Где разумный придел наказания? Антоний призывает покончить с расправой, ты – жаждешь крови. Тебя боятся, его любят, но уважают одинаково. Каждый из вас ошибается, полагая, будто его путь исправления людей истинный. Если дать вам волю, то одного убьют, а над вторым будут смеяться. Механизм власти заключается в сочетании крайностей. Вы оба нужны. Я понял это в Индии. Ругань и мордобой не поведут солдат в сражение.

Я освобожу людей, когда начнем вытаскивать корабли на берег. Среди осужденных есть плотники, конопатчики, кузнецы – без них не обойтись. Мне нужны работники, а не лошади. Сначала раскуем мастеров, это успокоит народ, даст надежду товарищам. Желая сбросить цепи, они станут расторопнее, услужливее. Зависть к друзьям вытеснит злобу по отношению к нам. Бунтари превратятся в послушных моряков.

– Серран жаловался – течь усиливается, – напомнил Дуарте, – а разгрузка продлится два-три дня.

– Он просил твои помпы?

– Пока справляется своими механизмами.

– Пусть поставит арестантов круглосуточно качать коромысла, свободных – на перевозку!

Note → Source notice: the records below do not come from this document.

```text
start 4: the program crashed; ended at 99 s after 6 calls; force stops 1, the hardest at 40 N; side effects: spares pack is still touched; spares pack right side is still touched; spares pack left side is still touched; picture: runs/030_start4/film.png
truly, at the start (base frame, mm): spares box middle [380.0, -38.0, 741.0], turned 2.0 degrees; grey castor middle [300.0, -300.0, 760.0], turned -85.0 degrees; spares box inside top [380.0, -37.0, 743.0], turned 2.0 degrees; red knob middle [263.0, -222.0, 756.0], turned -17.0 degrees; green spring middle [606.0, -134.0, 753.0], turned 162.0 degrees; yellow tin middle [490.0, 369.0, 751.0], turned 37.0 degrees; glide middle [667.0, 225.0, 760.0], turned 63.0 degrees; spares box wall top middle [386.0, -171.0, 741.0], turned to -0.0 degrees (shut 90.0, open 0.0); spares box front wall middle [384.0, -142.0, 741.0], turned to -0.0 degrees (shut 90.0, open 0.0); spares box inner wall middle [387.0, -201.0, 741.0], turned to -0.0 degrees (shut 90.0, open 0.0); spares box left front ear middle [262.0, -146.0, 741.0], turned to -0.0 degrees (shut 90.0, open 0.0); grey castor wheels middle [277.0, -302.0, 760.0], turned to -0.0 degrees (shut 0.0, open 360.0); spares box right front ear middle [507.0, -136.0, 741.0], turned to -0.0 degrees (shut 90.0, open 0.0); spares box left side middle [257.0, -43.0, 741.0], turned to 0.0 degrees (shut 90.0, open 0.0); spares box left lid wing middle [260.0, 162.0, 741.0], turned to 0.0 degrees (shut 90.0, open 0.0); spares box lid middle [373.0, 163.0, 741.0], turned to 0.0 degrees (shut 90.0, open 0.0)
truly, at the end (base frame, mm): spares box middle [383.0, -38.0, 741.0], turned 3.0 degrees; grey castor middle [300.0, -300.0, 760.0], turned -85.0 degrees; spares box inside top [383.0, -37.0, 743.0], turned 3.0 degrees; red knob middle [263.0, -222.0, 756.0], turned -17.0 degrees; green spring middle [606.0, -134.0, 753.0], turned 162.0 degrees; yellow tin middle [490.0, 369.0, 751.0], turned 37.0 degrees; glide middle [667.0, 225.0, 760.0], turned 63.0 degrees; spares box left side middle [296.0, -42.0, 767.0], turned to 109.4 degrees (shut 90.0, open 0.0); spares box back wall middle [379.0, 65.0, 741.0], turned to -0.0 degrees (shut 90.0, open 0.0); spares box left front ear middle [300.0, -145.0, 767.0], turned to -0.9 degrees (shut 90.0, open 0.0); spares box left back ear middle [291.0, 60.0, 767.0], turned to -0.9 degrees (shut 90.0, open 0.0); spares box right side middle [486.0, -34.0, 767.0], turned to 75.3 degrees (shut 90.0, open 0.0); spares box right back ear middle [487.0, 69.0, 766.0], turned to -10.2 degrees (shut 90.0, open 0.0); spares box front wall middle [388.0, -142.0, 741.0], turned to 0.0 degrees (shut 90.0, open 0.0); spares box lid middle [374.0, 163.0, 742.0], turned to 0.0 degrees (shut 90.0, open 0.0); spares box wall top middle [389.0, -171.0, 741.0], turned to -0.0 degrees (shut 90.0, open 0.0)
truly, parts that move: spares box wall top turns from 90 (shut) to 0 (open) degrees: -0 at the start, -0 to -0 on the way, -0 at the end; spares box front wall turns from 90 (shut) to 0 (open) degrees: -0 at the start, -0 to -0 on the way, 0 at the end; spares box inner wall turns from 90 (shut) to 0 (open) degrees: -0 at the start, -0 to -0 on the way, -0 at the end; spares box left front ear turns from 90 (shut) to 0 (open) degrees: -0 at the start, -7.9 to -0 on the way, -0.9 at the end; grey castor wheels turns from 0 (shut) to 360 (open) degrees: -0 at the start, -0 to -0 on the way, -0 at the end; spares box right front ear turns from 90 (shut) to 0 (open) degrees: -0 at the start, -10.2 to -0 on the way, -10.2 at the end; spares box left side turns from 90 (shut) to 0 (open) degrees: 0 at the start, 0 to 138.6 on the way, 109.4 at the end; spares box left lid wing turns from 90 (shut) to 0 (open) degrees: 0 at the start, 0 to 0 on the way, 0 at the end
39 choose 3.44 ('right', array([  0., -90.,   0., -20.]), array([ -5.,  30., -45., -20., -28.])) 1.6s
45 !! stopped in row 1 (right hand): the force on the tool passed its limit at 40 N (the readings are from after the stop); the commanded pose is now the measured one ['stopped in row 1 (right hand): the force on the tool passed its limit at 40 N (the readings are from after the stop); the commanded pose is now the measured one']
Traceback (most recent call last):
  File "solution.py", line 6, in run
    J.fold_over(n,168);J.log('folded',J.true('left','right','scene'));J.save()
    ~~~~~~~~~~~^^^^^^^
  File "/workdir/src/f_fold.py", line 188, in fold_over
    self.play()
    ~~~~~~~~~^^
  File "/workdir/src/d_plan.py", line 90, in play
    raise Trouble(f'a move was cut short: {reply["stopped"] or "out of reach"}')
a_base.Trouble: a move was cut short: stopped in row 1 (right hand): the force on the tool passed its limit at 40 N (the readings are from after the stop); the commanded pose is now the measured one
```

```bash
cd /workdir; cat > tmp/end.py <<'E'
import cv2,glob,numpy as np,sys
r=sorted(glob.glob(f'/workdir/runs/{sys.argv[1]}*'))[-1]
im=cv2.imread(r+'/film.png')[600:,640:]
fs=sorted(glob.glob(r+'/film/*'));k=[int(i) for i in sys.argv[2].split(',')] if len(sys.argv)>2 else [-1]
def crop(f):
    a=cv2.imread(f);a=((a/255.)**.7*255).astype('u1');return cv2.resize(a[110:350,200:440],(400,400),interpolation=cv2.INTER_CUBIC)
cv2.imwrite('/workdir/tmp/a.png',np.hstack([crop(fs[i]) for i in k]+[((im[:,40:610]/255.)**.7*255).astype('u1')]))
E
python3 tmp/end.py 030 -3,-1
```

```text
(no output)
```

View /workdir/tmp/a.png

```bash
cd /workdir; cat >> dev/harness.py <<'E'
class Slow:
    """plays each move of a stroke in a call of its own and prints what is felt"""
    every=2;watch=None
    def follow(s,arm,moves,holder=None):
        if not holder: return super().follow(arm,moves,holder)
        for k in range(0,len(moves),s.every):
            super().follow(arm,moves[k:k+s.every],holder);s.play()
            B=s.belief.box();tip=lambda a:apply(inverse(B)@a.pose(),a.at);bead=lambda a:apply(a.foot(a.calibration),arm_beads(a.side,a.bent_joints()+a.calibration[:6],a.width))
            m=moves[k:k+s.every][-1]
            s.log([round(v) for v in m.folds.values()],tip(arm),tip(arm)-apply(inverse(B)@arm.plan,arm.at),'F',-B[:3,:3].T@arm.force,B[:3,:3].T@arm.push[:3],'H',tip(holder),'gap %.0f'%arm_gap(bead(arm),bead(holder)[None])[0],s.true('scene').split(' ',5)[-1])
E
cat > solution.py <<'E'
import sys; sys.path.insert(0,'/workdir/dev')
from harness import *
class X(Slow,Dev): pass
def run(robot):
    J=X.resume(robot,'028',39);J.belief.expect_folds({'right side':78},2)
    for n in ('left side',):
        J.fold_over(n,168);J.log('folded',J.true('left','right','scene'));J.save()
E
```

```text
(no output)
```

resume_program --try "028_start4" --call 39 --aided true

– Давай при отливе положим каравеллу на грунт и по дну перетащим товары? – предложил шурин.

– Не спеши, – возразил Фернандо. – Такелаж не сняли, переборки не выдержат нагрузки. Чего стоишь? – обратился к священнику— Садись ужинать!

– Я пойду, – застеснялся Антоний. – У вас дела…

– Не помешаешь. Тебе полезно подкрепиться вином.

– Я…

– Садись! – приказал хозяин.

– Фернандо, вели рабу слушаться меня! – попросил шурин. – Я твой родственник, в одном доме живем. Говорю ему: неси ужин! А он отвернулся, стоит, как статуя.

– Разве Энрике должен подчиняться кому-нибудь еще, кроме меня? – улыбнулся адмирал.

– В Испании он слушался Белису.

– Вы грубо разговариваете с ним. Он зол на вас, – промолвил францисканец.

– Какой обидчивый! – усмехнулся Барбоса. – Я наловлю сотню рабов и отправлю на рынок.

– Энрике принял христианство, отчего заслуживает иного обращения.

– Он – раб! – воскликнул Дуарте. – Этим все сказано.

– Он – человек! – не уступал Антоний.

– Давно стал им?

– С момента крещения святой водой.

– Матерь Божья! Так все дикари превратятся в людей и откажутся подчиняться!

– Мы воспитаем в них покорность Господу и белым наместникам, – пояснил Фернандо.

– Антоний будет обличать и наместников.

– Что в том плохого? Пусть лучше капелланы ругают власть, чем туземные князьки. Мы всегда договоримся со священниками.

– Зачем вы так? – обиделся монах.

– Сделаю тебя архиепископом, затем кардиналом, – пообещал Фернандо.

– Я служу Господу не ради красной шапки.

– Одно другому не мешает, – заметил адмирал. – Мы построим на островах новое царство. У Колумба не получилось, а мы сделаем. Ты бы, Дуарте, не кричал на Энрике… Он рожден свободным человеком, не привык к грубому обращению.

– Вот те раз, – недовольно пробормотал шурин. – Просил покарать раба, а оказался виноват!

– Хвала Господу! – замахал ручками францисканец. – Сеньор капитан-генерал осудил гордыню.

– Гнал бы ты его подальше, – без злобы посоветовал шурин. – Монах хорош на паперти, а не на корабле.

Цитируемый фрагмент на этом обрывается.